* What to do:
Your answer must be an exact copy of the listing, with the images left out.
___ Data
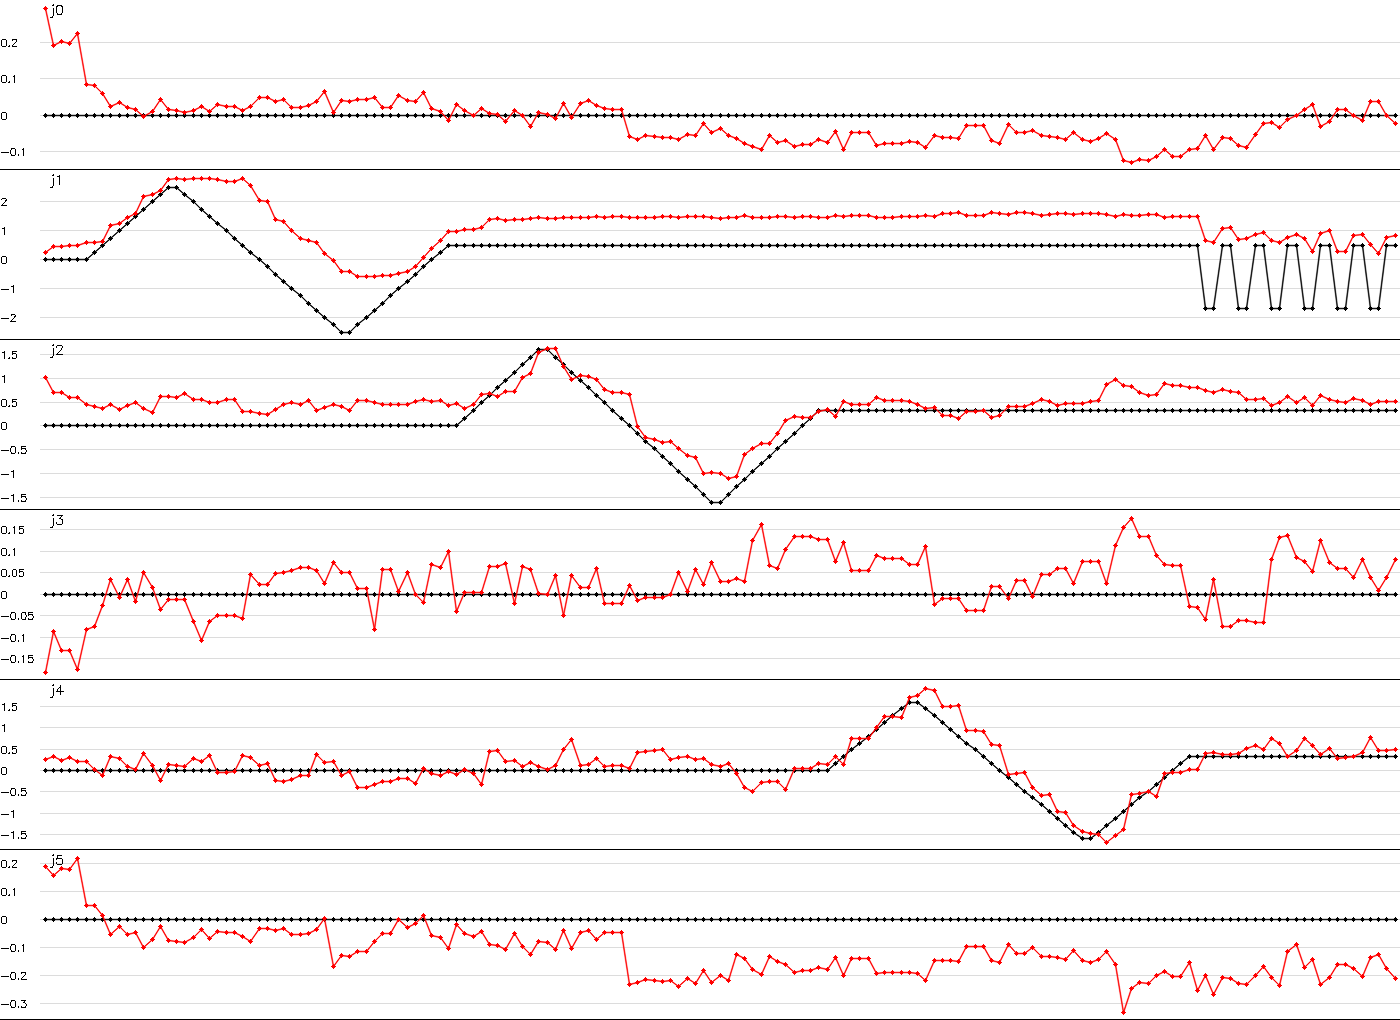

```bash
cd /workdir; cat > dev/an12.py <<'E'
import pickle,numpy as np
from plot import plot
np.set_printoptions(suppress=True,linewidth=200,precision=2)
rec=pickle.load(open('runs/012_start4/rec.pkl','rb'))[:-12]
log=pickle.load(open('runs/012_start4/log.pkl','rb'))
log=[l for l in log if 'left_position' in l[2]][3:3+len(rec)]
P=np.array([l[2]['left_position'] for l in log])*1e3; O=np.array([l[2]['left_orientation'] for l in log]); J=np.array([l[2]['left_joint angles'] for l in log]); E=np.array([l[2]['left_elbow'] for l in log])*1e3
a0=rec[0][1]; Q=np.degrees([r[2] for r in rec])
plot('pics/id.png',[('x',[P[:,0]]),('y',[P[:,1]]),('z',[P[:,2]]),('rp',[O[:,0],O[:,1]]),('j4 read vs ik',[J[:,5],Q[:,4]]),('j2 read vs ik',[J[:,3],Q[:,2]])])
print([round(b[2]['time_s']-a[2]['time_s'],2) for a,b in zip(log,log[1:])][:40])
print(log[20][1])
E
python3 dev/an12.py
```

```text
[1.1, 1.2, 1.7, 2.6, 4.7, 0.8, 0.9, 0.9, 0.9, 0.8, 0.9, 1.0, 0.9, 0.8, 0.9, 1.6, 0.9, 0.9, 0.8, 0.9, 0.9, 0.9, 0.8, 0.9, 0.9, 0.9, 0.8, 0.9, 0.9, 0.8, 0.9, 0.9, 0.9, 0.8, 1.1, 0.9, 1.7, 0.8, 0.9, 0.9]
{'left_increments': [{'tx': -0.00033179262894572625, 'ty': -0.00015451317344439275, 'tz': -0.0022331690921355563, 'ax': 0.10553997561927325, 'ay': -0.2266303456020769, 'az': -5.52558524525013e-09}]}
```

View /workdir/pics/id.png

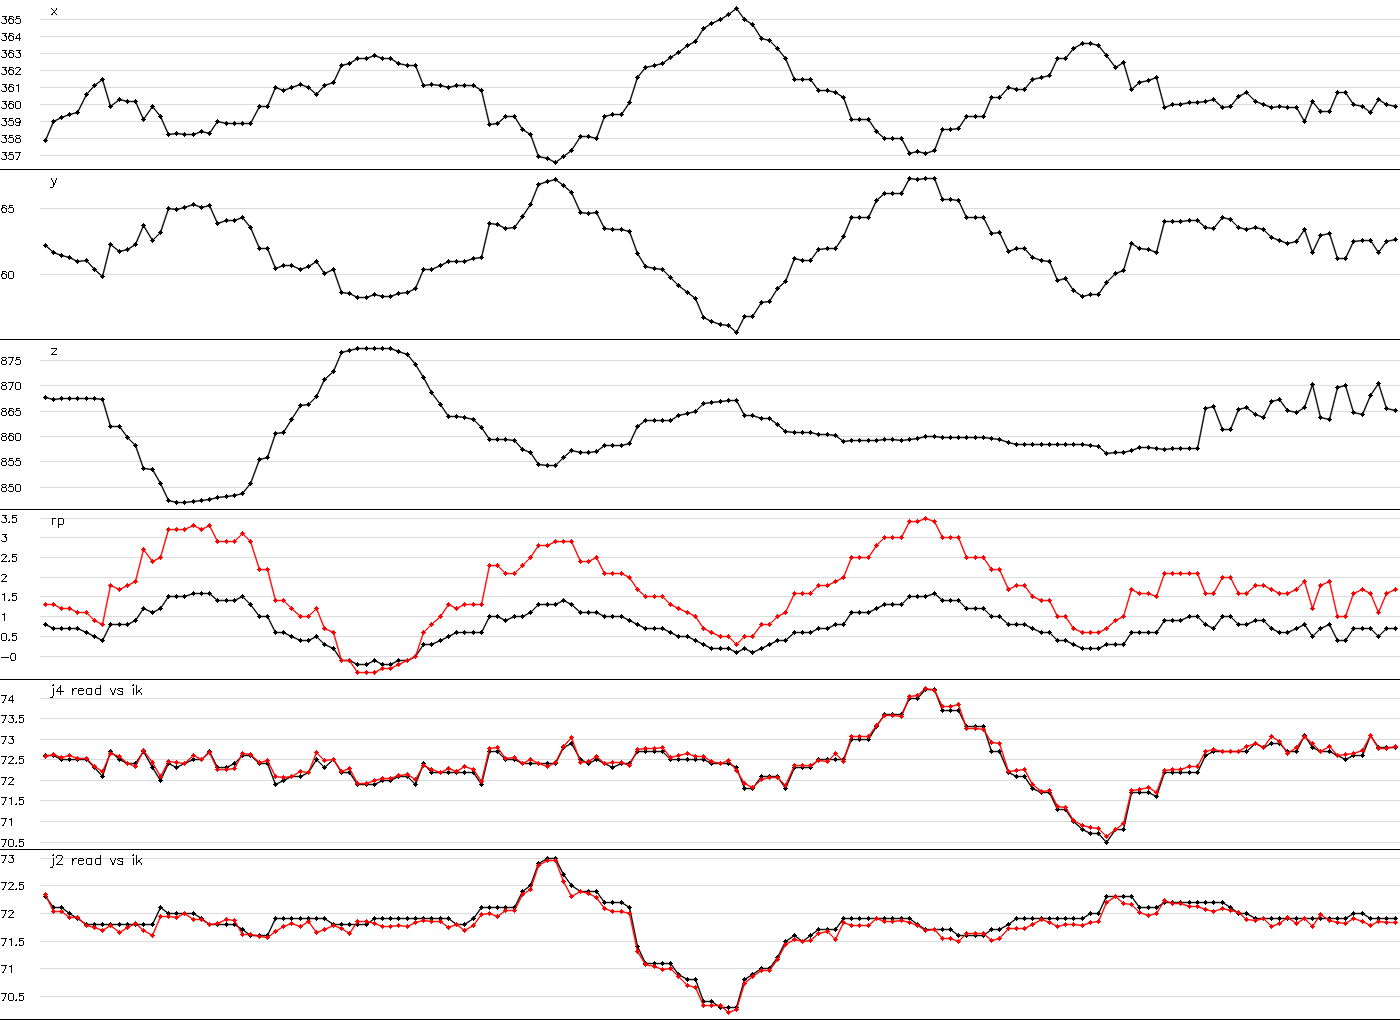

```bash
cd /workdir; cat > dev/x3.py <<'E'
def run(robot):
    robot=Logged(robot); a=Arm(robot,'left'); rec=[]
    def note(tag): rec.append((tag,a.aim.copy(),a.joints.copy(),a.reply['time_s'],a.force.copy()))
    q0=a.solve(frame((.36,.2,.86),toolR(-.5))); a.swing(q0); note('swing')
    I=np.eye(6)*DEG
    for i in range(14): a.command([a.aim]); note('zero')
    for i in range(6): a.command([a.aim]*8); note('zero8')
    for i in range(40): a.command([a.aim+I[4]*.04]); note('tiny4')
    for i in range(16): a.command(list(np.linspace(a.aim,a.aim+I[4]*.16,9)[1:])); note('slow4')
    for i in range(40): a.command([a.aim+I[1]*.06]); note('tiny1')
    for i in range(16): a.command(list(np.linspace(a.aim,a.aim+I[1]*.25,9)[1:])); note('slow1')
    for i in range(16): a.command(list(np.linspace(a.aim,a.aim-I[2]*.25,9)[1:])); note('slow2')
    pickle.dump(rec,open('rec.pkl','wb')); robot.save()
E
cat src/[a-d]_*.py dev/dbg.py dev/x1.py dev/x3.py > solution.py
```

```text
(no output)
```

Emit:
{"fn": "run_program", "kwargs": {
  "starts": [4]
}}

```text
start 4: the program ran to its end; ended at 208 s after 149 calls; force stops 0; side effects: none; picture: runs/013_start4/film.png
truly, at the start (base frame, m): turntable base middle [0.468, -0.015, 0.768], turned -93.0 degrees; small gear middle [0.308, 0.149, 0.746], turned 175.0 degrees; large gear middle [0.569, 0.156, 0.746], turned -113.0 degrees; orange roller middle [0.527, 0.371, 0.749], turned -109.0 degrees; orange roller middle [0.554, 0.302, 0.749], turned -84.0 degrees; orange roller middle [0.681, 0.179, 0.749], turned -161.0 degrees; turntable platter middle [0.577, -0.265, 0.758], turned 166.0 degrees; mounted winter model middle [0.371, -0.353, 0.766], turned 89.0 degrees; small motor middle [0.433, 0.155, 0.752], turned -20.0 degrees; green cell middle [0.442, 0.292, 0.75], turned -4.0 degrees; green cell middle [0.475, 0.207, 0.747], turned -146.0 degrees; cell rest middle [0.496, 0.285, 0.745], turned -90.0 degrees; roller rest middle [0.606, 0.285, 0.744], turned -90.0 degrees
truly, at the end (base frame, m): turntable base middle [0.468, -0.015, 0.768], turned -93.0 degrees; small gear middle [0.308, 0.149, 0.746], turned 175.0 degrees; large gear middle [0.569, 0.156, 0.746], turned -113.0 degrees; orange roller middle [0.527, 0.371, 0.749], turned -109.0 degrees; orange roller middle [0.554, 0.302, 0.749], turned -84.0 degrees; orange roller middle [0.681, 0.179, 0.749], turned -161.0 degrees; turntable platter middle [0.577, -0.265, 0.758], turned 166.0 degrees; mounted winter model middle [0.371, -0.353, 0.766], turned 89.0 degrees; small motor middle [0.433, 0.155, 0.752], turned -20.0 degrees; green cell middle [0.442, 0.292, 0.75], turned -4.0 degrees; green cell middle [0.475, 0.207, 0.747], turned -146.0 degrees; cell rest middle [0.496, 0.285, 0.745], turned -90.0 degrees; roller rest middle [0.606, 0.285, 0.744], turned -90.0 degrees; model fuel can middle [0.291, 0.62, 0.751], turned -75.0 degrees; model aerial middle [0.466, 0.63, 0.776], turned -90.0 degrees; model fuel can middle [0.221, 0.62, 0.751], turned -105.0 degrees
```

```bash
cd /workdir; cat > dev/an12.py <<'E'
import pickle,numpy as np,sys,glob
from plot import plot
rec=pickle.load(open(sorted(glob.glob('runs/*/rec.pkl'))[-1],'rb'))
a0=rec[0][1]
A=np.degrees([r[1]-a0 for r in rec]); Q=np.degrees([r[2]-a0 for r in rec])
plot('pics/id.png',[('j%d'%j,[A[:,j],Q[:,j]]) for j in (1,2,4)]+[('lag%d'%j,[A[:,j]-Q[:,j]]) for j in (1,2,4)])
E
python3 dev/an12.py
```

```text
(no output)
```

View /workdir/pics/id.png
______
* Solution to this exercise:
```bash
cd /workdir; cat > dev/an12.py <<'E'
import pickle,numpy as np
from plot import plot
np.set_printoptions(suppress=True,linewidth=200,precision=2)
rec=pickle.load(open('runs/012_start4/rec.pkl','rb'))[:-12]
log=pickle.load(open('runs/012_start4/log.pkl','rb'))
log=[l for l in log if 'left_position' in l[2]][3:3+len(rec)]
P=np.array([l[2]['left_position'] for l in log])*1e3; O=np.array([l[2]['left_orientation'] for l in log]); J=np.array([l[2]['left_joint angles'] for l in log]); E=np.array([l[2]['left_elbow'] for l in log])*1e3
a0=rec[0][1]; Q=np.degrees([r[2] for r in rec])
plot('pics/id.png',[('x',[P[:,0]]),('y',[P[:,1]]),('z',[P[:,2]]),('rp',[O[:,0],O[:,1]]),('j4 read vs ik',[J[:,5],Q[:,4]]),('j2 read vs ik',[J[:,3],Q[:,2]])])
print([round(b[2]['time_s']-a[2]['time_s'],2) for a,b in zip(log,log[1:])][:40])
print(log[20][1])
E
python3 dev/an12.py
```

```text
[1.1, 1.2, 1.7, 2.6, 4.7, 0.8, 0.9, 0.9, 0.9, 0.8, 0.9, 1.0, 0.9, 0.8, 0.9, 1.6, 0.9, 0.9, 0.8, 0.9, 0.9, 0.9, 0.8, 0.9, 0.9, 0.9, 0.8, 0.9, 0.9, 0.8, 0.9, 0.9, 0.9, 0.8, 1.1, 0.9, 1.7, 0.8, 0.9, 0.9]
{'left_increments': [{'tx': -0.00033179262894572625, 'ty': -0.00015451317344439275, 'tz': -0.0022331690921355563, 'ax': 0.10553997561927325, 'ay': -0.2266303456020769, 'az': -5.52558524525013e-09}]}
```

View /workdir/pics/id.png


```bash
cd /workdir; cat > dev/x3.py <<'E'
def run(robot):
    robot=Logged(robot); a=Arm(robot,'left'); rec=[]
    def note(tag): rec.append((tag,a.aim.copy(),a.joints.copy(),a.reply['time_s'],a.force.copy()))
    q0=a.solve(frame((.36,.2,.86),toolR(-.5))); a.swing(q0); note('swing')
    I=np.eye(6)*DEG
    for i in range(14): a.command([a.aim]); note('zero')
    for i in range(6): a.command([a.aim]*8); note('zero8')
    for i in range(40): a.command([a.aim+I[4]*.04]); note('tiny4')
    for i in range(16): a.command(list(np.linspace(a.aim,a.aim+I[4]*.16,9)[1:])); note('slow4')
    for i in range(40): a.command([a.aim+I[1]*.06]); note('tiny1')
    for i in range(16): a.command(list(np.linspace(a.aim,a.aim+I[1]*.25,9)[1:])); note('slow1')
    for i in range(16): a.command(list(np.linspace(a.aim,a.aim-I[2]*.25,9)[1:])); note('slow2')
    pickle.dump(rec,open('rec.pkl','wb')); robot.save()
E
cat src/[a-d]_*.py dev/dbg.py dev/x1.py dev/x3.py > solution.py
```

```text
(no output)
```

Emit:
{"fn": "run_program", "kwargs": {
  "starts": [4]
}}

```text
start 4: the program ran to its end; ended at 208 s after 149 calls; force stops 0; side effects: none; picture: runs/013_start4/film.png
truly, at the start (base frame, m): turntable base middle [0.468, -0.015, 0.768], turned -93.0 degrees; small gear middle [0.308, 0.149, 0.746], turned 175.0 degrees; large gear middle [0.569, 0.156, 0.746], turned -113.0 degrees; orange roller middle [0.527, 0.371, 0.749], turned -109.0 degrees; orange roller middle [0.554, 0.302, 0.749], turned -84.0 degrees; orange roller middle [0.681, 0.179, 0.749], turned -161.0 degrees; turntable platter middle [0.577, -0.265, 0.758], turned 166.0 degrees; mounted winter model middle [0.371, -0.353, 0.766], turned 89.0 degrees; small motor middle [0.433, 0.155, 0.752], turned -20.0 degrees; green cell middle [0.442, 0.292, 0.75], turned -4.0 degrees; green cell middle [0.475, 0.207, 0.747], turned -146.0 degrees; cell rest middle [0.496, 0.285, 0.745], turned -90.0 degrees; roller rest middle [0.606, 0.285, 0.744], turned -90.0 degrees
truly, at the end (base frame, m): turntable base middle [0.468, -0.015, 0.768], turned -93.0 degrees; small gear middle [0.308, 0.149, 0.746], turned 175.0 degrees; large gear middle [0.569, 0.156, 0.746], turned -113.0 degrees; orange roller middle [0.527, 0.371, 0.749], turned -109.0 degrees; orange roller middle [0.554, 0.302, 0.749], turned -84.0 degrees; orange roller middle [0.681, 0.179, 0.749], turned -161.0 degrees; turntable platter middle [0.577, -0.265, 0.758], turned 166.0 degrees; mounted winter model middle [0.371, -0.353, 0.766], turned 89.0 degrees; small motor middle [0.433, 0.155, 0.752], turned -20.0 degrees; green cell middle [0.442, 0.292, 0.75], turned -4.0 degrees; green cell middle [0.475, 0.207, 0.747], turned -146.0 degrees; cell rest middle [0.496, 0.285, 0.745], turned -90.0 degrees; roller rest middle [0.606, 0.285, 0.744], turned -90.0 degrees; model fuel can middle [0.291, 0.62, 0.751], turned -75.0 degrees; model aerial middle [0.466, 0.63, 0.776], turned -90.0 degrees; model fuel can middle [0.221, 0.62, 0.751], turned -105.0 degrees
```

```bash
cd /workdir; cat > dev/an12.py <<'E'
import pickle,numpy as np,sys,glob
from plot import plot
rec=pickle.load(open(sorted(glob.glob('runs/*/rec.pkl'))[-1],'rb'))
a0=rec[0][1]
A=np.degrees([r[1]-a0 for r in rec]); Q=np.degrees([r[2]-a0 for r in rec])
plot('pics/id.png',[('j%d'%j,[A[:,j],Q[:,j]]) for j in (1,2,4)]+[('lag%d'%j,[A[:,j]-Q[:,j]]) for j in (1,2,4)])
E
python3 dev/an12.py
```

```text
(no output)
```

View /workdir/pics/id.png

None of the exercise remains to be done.